It was as if the players understood they had a small mountain of rotting debris in their front yard that needed hauling so they could resume their comfortable lives, found a service the city recommended as the quickest and cheapest, if not best option to to solve the problem, but once the trash was gone, realized a sycophant scammer for what he was. So after an extensive headhunt, they went out and hired Billy Hunter.

After Gourdine’s bargain, David Stern gave a statement. 26 years later you can still read the smug gloat oozing out of his words: “You won’t see any more Chris Dudley or Danny Manning deals. The high jinks that our fans know are just that. Aside from the fact there won’t be $15 million balloon payments, you’re going to see some spirited activity in the signing of free agents with higher salary-cap numbers. And you won’t see crazy rookie contracts. Owners will still have the opportunity to spend their money crazily, but they’ll do it on proven veterans.”
You can imagine now, that the NBA’s own Napoleon was addressing generations of players to come. What they could expect, and what they had to look forward to. But more immediately, he seemed to be speaking directly to his vanquished foe, Charles Grantham, and his dream of a more equitable league. Simon Gourdine helped kill it.


4. Michele Roberts (2014-Present)


Photo courtesy of NBA Entertainment.

Greatest Triumph: Enjoying the fortune of getting the job at the moment the league signed its historic TV deal.
Biggest Mistake: The Supermax?

As a B-/C+ student of history, I’ve come to the conclusion that times of prosperity make for shitty liberals. In Michelle Roberts, and the present state of the NBPA, enjoying unprecedented wealth and success, we see that concept in its full manifestation. Roberts, and the NBPA in general when it comes to labor negotiations, has mirrored the direction of the country, catering to the super wealthy and working deals to increase that gap as they pay lip service to humanist collectivism.

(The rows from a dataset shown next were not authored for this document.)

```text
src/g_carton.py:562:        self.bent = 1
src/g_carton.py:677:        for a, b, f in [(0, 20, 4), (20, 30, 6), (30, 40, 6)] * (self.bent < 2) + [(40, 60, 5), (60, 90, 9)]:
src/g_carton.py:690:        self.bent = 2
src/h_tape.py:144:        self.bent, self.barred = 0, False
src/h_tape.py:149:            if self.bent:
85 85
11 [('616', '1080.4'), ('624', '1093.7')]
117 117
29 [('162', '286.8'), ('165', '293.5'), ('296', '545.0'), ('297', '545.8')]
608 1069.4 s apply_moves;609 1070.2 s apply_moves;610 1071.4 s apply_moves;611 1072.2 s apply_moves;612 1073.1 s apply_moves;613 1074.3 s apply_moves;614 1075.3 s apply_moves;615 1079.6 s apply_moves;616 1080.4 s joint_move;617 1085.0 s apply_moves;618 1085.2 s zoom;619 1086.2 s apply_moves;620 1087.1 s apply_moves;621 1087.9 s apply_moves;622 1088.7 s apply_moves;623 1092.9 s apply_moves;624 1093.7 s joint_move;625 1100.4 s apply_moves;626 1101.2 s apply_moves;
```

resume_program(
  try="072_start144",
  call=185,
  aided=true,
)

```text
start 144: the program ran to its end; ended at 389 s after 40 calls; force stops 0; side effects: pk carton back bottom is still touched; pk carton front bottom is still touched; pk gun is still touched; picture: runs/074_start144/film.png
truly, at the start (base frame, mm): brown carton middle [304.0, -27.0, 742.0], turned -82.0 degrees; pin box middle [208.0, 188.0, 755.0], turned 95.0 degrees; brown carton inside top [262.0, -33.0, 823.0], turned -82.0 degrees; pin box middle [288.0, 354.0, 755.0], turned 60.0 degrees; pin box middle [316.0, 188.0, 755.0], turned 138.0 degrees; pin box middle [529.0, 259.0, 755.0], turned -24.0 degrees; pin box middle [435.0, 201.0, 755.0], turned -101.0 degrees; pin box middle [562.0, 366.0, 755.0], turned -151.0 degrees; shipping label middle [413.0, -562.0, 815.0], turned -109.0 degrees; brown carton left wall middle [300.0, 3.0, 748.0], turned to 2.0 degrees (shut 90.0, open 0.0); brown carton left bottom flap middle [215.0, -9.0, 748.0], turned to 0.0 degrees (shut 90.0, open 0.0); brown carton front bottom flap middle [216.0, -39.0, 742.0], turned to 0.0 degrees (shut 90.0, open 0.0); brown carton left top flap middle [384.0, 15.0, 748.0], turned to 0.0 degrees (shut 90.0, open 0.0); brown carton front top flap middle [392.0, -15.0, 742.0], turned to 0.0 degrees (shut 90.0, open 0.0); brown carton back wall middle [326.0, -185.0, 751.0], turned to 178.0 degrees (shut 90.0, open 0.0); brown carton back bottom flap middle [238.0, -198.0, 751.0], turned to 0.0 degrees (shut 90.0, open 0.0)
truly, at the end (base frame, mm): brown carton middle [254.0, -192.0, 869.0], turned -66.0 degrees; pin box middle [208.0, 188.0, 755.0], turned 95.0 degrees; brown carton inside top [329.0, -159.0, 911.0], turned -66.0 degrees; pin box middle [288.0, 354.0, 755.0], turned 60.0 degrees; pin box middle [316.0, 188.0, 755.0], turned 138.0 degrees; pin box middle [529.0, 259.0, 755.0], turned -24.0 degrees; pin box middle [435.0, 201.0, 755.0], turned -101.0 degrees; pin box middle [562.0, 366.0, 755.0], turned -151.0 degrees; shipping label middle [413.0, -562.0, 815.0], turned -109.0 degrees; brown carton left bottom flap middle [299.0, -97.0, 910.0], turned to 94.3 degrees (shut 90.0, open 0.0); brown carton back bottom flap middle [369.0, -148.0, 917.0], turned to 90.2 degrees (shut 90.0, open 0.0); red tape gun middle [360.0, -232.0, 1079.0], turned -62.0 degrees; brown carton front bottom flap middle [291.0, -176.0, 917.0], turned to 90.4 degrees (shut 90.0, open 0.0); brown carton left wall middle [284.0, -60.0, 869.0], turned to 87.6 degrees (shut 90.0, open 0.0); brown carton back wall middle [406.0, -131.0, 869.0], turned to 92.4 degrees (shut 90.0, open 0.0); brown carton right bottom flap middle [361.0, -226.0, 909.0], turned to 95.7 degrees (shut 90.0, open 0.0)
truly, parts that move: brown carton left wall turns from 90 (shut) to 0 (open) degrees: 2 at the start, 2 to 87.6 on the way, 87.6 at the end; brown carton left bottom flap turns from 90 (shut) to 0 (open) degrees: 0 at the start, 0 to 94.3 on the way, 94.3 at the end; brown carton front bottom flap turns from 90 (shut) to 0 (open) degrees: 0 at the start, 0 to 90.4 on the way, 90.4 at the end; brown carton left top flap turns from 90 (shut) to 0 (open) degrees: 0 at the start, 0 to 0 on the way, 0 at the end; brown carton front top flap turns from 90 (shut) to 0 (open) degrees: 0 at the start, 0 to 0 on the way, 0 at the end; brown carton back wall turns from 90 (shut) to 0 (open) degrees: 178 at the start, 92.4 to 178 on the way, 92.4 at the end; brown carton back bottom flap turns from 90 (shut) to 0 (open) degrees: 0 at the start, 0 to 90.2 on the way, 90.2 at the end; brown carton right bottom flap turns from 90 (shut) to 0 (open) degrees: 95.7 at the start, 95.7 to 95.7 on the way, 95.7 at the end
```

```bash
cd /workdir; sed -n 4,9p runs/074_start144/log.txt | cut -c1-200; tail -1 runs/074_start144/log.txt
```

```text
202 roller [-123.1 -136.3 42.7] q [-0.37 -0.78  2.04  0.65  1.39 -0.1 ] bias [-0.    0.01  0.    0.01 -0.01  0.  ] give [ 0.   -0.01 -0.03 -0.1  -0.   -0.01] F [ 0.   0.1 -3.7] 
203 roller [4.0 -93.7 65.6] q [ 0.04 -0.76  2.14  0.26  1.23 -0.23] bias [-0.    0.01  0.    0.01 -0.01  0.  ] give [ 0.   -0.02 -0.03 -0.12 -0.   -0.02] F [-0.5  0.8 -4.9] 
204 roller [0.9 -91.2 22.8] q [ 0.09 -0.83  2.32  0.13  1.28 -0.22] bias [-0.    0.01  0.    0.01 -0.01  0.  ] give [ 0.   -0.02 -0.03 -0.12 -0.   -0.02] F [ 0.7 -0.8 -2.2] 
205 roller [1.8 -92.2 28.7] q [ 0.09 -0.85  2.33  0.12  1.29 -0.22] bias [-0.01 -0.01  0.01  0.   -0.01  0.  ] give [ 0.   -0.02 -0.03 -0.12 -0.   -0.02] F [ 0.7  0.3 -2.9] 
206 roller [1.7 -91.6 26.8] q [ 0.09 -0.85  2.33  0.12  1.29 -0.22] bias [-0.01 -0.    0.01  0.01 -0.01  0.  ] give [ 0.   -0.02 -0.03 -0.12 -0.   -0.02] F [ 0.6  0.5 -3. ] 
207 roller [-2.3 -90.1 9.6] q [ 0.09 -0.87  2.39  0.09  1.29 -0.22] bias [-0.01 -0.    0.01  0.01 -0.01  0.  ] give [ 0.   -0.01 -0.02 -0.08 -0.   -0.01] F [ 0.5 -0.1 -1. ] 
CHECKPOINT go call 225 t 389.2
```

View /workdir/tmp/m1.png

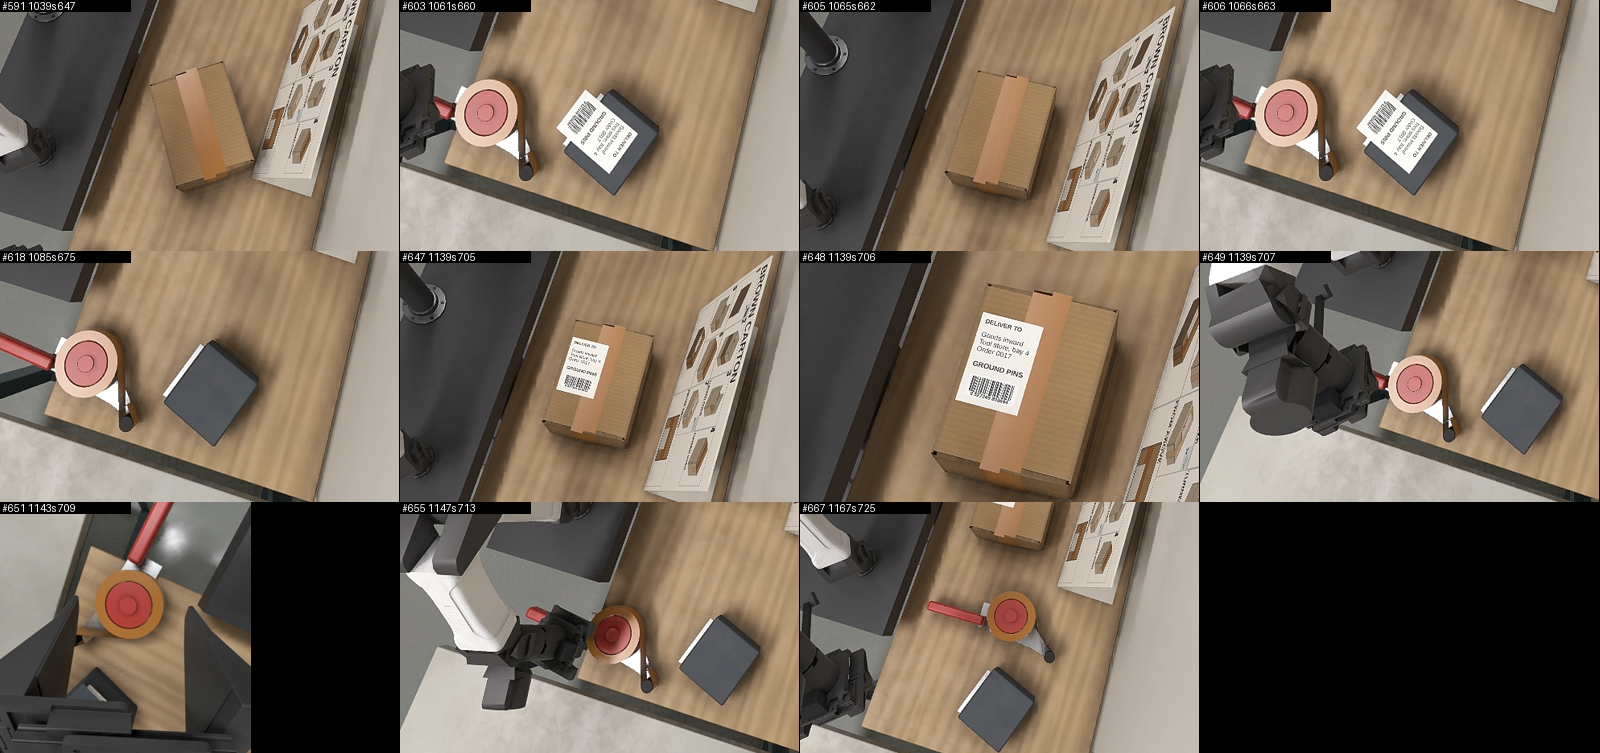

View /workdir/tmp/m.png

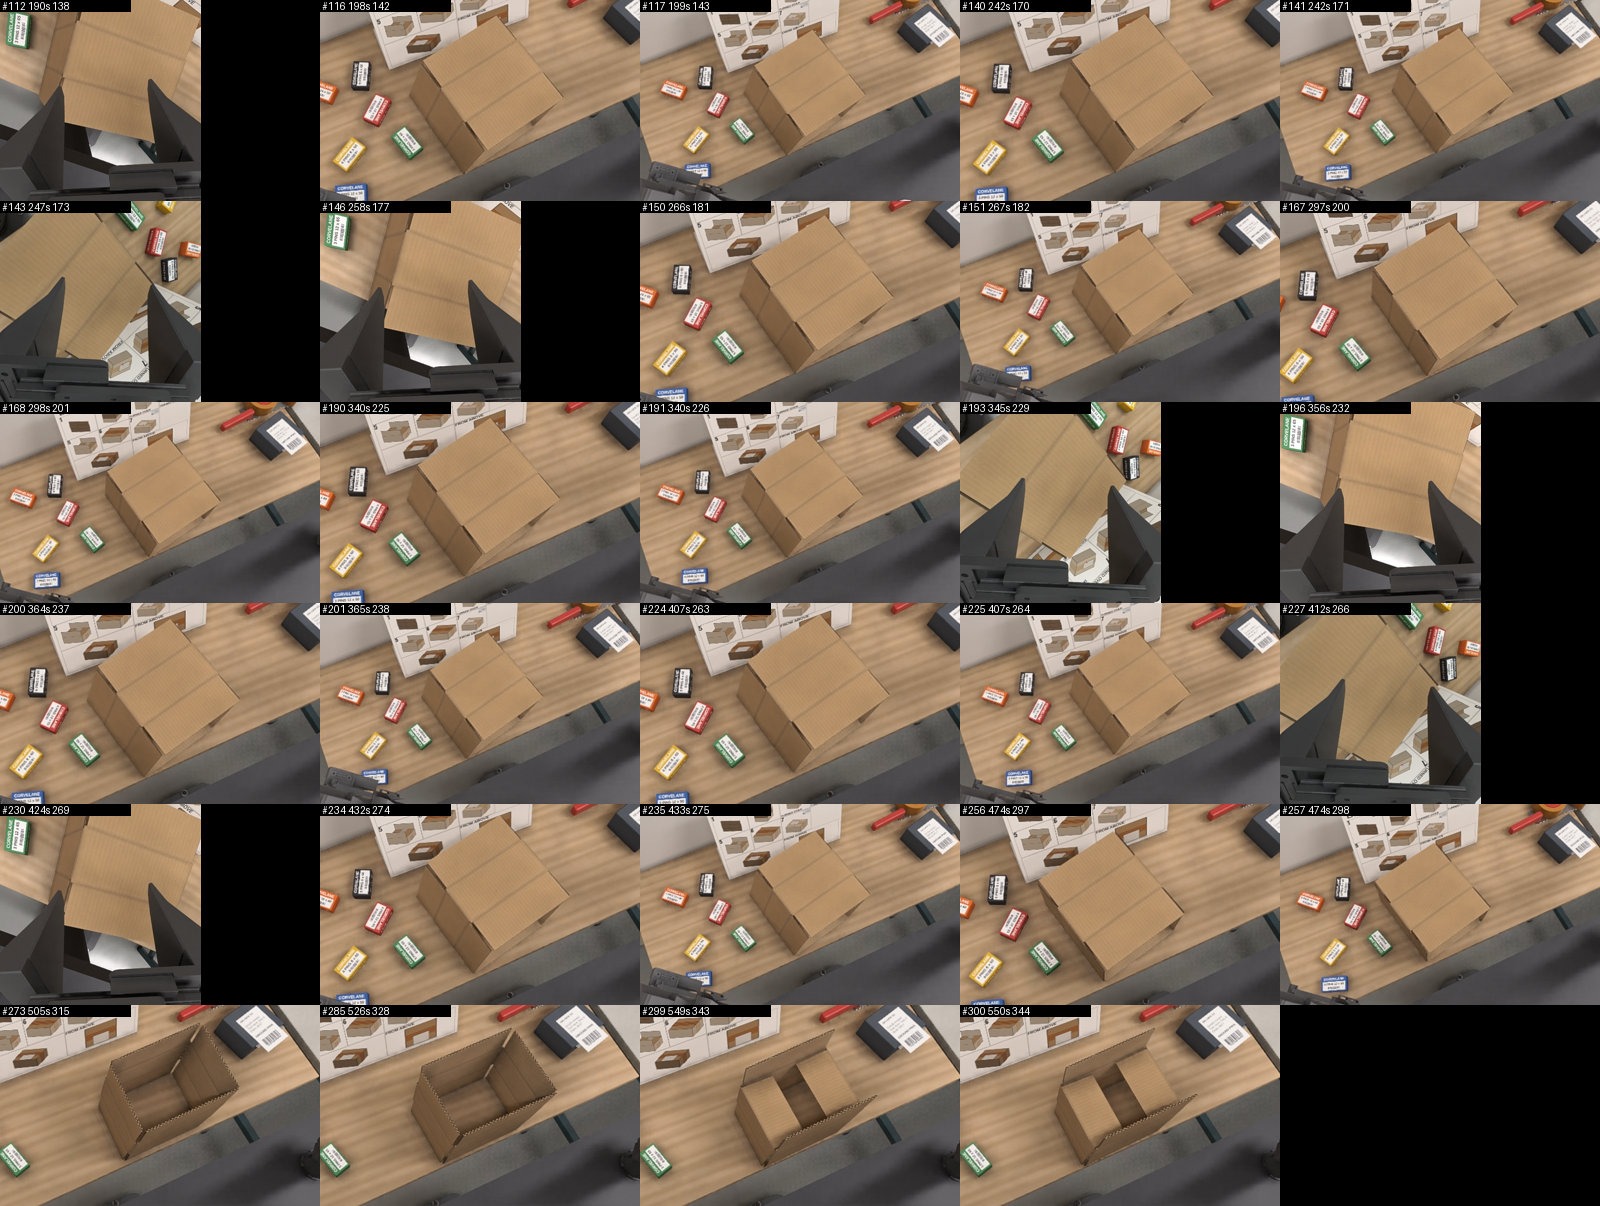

That lip service typifies the hollow-and-soulless-virtue-signaling/postable-rhetoric-while- practicing-dog-shit-neo-lib-politics-of-the-ongoing-Obama-era-Democratic-Party. Consider NBPA president Chris Paul, who is doing loud and admirable work campaigning for HBCUs, while also using valuable negotiating capital to pass a rule so specifically tailored for him they named it the Chris Paul Rule (Also known as the “Over 38 Rule”).

So you know, fighting for Historically Black Colleges, and at the same time ensuring those young Black players who enter the league from those colleges, with the exception of a handful every generation, won’t have it as good as he did. As Americans have been doing since the Reagan administration, the NBPA is, perhaps semi-unwittingly, in the process of gently shutting all the doors and closing all the windows for the generations of players who will follow them by focusing on their personal wealth and short term goals.

Roberts has been the beneficiary of the 24 billion dollar television deal with ESPN and Turner Sports that tripled television revenue and changed the entire outlook of the league in terms of cap and team evaluations (As of 2015, 13 NBA teams were deemed worth more than one billion dollars). With the stakes raised to inconceivable levels, with no real ceiling in sight on growth (will be interesting to see what this next broadcast deal in the shadow of streaming will net them) neither the NBPA nor the league wanted to fuck up the good thing they had going.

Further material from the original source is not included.